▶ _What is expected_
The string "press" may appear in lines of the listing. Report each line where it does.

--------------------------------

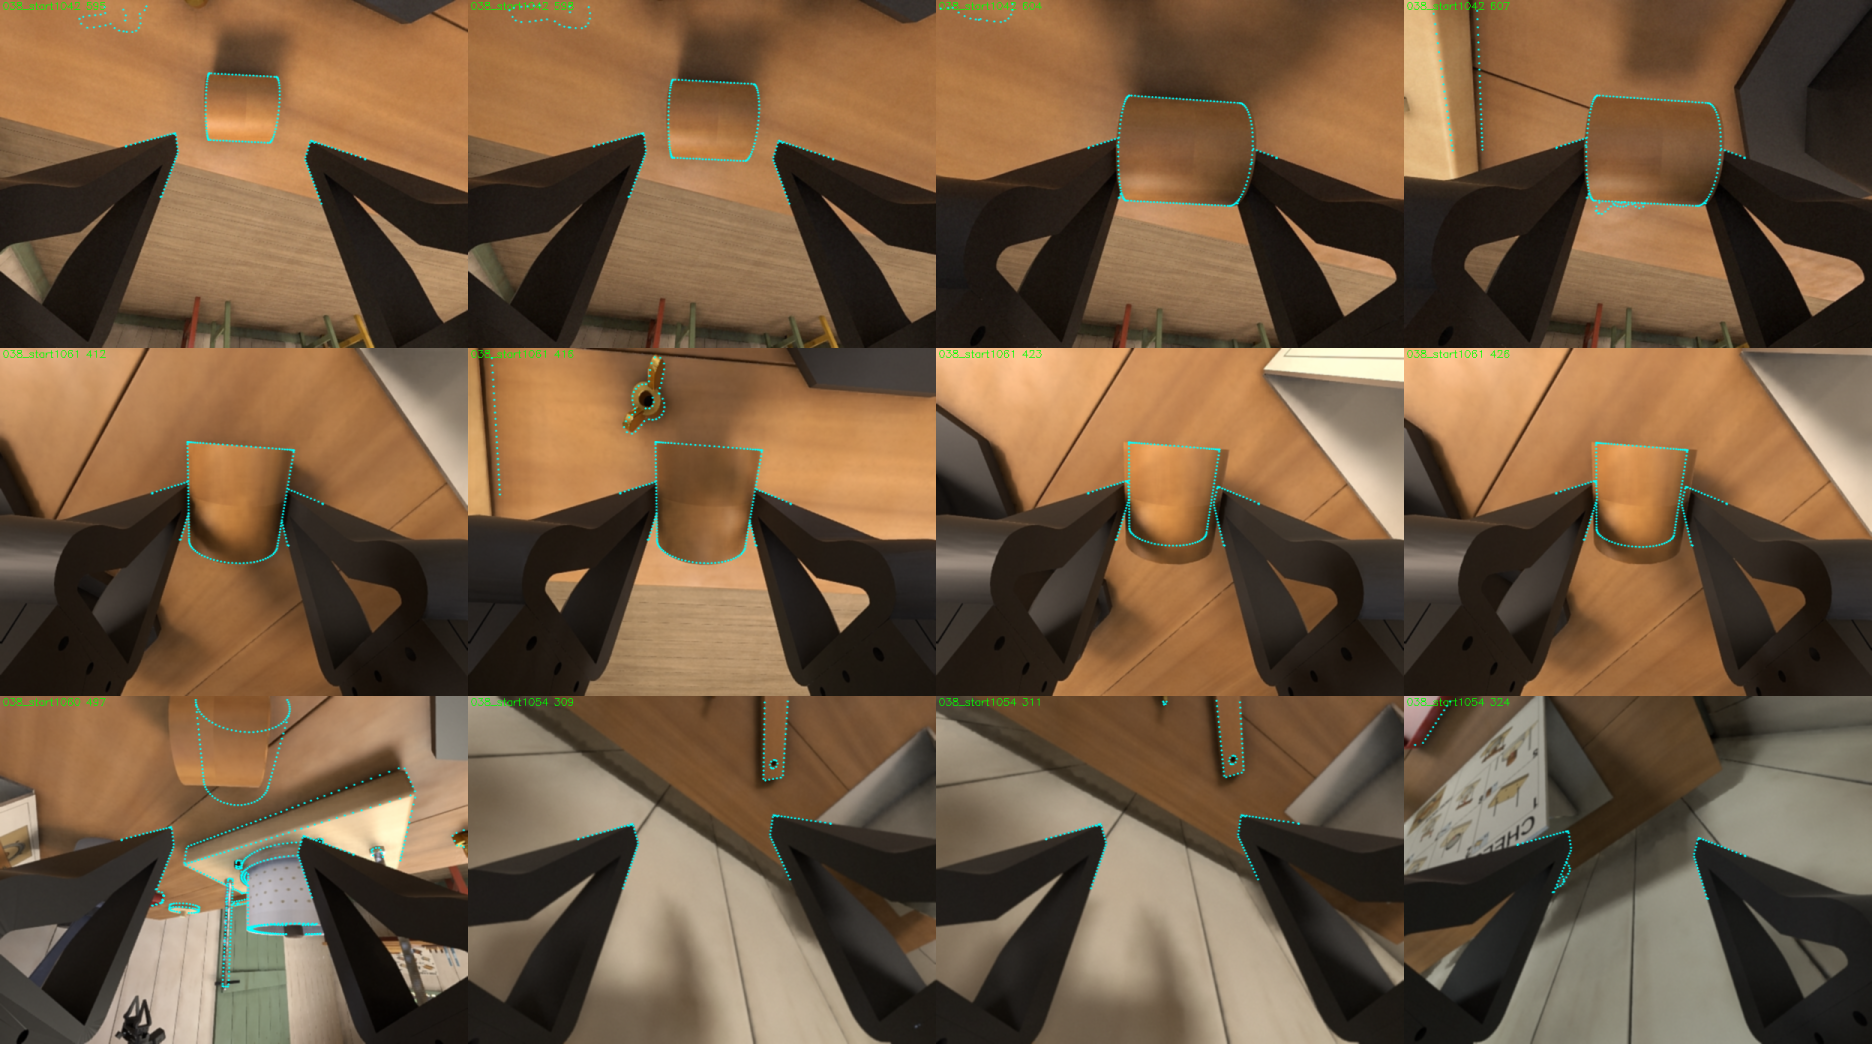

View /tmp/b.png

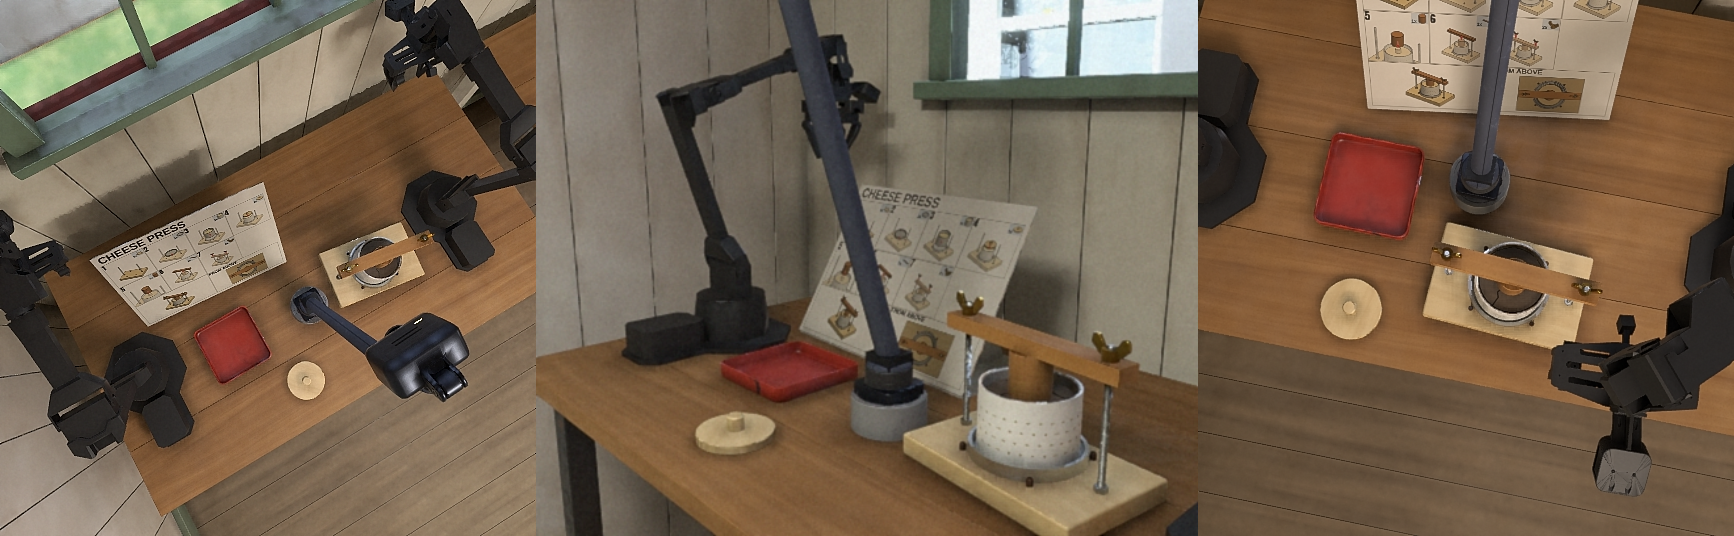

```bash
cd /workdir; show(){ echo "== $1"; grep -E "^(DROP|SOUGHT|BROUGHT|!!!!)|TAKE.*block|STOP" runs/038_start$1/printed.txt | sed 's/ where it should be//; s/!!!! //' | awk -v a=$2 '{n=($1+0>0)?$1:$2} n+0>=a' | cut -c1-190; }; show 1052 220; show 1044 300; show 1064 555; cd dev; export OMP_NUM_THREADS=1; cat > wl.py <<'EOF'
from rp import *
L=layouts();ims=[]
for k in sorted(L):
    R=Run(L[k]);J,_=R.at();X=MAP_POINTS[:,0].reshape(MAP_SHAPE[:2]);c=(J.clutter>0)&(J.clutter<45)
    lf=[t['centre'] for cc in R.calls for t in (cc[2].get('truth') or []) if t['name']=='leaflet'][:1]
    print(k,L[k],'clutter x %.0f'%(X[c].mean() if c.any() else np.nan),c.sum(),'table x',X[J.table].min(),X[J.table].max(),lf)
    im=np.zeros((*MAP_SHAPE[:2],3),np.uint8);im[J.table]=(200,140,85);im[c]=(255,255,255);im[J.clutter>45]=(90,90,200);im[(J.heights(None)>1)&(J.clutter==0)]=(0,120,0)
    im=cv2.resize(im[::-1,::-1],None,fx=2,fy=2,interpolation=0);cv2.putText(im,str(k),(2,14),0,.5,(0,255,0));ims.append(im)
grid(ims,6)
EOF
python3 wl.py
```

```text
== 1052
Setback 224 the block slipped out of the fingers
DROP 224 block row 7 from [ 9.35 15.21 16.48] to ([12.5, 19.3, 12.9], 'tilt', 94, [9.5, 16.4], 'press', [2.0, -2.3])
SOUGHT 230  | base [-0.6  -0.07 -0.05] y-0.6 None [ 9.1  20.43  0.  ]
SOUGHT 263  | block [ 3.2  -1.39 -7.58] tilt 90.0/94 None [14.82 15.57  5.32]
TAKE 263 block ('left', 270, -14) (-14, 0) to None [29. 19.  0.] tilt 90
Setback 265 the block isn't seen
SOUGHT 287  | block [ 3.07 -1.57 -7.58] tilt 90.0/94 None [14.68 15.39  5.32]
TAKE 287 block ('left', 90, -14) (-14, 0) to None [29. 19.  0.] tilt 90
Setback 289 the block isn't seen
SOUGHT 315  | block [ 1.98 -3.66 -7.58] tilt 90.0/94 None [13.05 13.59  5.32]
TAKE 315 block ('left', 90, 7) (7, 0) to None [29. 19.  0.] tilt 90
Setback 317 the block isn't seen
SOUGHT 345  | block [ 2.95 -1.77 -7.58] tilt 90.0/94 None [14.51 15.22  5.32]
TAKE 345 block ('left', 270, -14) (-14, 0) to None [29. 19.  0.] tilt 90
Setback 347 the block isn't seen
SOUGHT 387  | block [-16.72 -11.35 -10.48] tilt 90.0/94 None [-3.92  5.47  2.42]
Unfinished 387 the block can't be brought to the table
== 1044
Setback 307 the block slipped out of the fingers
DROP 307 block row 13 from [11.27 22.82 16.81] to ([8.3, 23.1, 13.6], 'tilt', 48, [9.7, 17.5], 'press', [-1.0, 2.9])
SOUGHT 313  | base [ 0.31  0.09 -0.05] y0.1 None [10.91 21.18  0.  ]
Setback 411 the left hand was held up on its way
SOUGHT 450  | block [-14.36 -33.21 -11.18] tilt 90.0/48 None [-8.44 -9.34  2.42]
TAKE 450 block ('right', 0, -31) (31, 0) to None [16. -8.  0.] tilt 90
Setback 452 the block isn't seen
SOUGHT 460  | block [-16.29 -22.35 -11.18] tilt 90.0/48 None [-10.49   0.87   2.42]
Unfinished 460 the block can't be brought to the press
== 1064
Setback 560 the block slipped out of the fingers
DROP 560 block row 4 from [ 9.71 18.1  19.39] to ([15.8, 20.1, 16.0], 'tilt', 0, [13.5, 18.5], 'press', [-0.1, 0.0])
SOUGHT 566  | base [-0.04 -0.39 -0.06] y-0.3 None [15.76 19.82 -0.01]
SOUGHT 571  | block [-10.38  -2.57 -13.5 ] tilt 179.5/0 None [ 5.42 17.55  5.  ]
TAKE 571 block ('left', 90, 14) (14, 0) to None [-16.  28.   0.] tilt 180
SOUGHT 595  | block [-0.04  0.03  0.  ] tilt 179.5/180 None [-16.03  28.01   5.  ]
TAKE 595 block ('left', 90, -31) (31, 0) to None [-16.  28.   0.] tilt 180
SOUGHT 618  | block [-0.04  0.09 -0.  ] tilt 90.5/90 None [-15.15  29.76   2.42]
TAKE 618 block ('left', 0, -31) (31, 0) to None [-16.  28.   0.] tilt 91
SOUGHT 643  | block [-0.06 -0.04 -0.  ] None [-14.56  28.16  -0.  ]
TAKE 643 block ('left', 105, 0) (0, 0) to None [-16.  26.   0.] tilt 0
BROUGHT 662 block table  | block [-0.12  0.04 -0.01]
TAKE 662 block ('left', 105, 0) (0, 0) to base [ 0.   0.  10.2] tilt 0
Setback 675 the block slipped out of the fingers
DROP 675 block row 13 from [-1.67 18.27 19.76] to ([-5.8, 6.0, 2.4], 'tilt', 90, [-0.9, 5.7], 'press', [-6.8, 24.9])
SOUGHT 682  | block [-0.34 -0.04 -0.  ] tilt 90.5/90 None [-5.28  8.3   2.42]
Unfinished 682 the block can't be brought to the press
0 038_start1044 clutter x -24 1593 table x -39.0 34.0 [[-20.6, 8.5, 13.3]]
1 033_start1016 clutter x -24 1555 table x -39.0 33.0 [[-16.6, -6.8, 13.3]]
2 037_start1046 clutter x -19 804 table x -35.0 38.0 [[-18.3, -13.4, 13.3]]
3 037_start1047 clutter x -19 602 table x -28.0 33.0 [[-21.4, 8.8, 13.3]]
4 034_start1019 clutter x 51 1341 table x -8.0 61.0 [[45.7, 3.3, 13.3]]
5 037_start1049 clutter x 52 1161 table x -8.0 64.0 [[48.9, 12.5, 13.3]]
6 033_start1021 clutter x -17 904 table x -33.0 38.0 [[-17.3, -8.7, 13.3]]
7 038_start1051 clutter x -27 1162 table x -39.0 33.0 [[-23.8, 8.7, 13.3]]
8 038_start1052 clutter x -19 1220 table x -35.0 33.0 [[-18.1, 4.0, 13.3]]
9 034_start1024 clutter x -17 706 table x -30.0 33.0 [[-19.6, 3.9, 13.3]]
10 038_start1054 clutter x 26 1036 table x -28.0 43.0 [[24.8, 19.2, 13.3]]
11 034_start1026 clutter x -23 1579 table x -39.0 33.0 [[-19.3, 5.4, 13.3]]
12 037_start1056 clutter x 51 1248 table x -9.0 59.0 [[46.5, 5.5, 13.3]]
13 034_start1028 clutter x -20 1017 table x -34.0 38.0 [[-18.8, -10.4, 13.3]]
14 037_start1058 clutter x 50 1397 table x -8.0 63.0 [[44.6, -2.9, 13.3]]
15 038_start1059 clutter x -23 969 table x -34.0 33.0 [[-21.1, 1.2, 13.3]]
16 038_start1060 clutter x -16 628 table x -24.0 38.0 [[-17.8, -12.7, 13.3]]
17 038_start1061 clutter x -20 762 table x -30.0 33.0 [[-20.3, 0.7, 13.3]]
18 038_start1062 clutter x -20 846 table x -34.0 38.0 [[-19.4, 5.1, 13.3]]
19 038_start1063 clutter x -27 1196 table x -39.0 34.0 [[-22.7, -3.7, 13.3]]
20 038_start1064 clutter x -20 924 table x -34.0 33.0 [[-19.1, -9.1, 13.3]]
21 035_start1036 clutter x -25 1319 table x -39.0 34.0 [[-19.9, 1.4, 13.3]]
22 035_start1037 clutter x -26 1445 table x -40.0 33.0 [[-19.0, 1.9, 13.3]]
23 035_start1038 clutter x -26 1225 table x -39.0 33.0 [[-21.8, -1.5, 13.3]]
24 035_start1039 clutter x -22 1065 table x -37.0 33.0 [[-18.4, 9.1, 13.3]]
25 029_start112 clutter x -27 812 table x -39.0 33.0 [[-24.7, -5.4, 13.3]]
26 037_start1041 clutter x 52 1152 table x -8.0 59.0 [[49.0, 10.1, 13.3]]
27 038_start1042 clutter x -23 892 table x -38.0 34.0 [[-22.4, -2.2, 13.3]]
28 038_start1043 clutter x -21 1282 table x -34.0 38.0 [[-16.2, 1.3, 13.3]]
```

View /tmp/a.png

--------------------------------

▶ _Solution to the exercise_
DROP 224 block row 7 from [ 9.35 15.21 16.48] to ([12.5, 19.3, 12.9], 'tilt', 94, [9.5, 16.4], 'press', [2.0, -2.3])
DROP 307 block row 13 from [11.27 22.82 16.81] to ([8.3, 23.1, 13.6], 'tilt', 48, [9.7, 17.5], 'press', [-1.0, 2.9])
Unfinished 460 the block can't be brought to the press
DROP 560 block row 4 from [ 9.71 18.1  19.39] to ([15.8, 20.1, 16.0], 'tilt', 0, [13.5, 18.5], 'press', [-0.1, 0.0])
DROP 675 block row 13 from [-1.67 18.27 19.76] to ([-5.8, 6.0, 2.4], 'tilt', 90, [-0.9, 5.7], 'press', [-6.8, 24.9])
Unfinished 682 the block can't be brought to the press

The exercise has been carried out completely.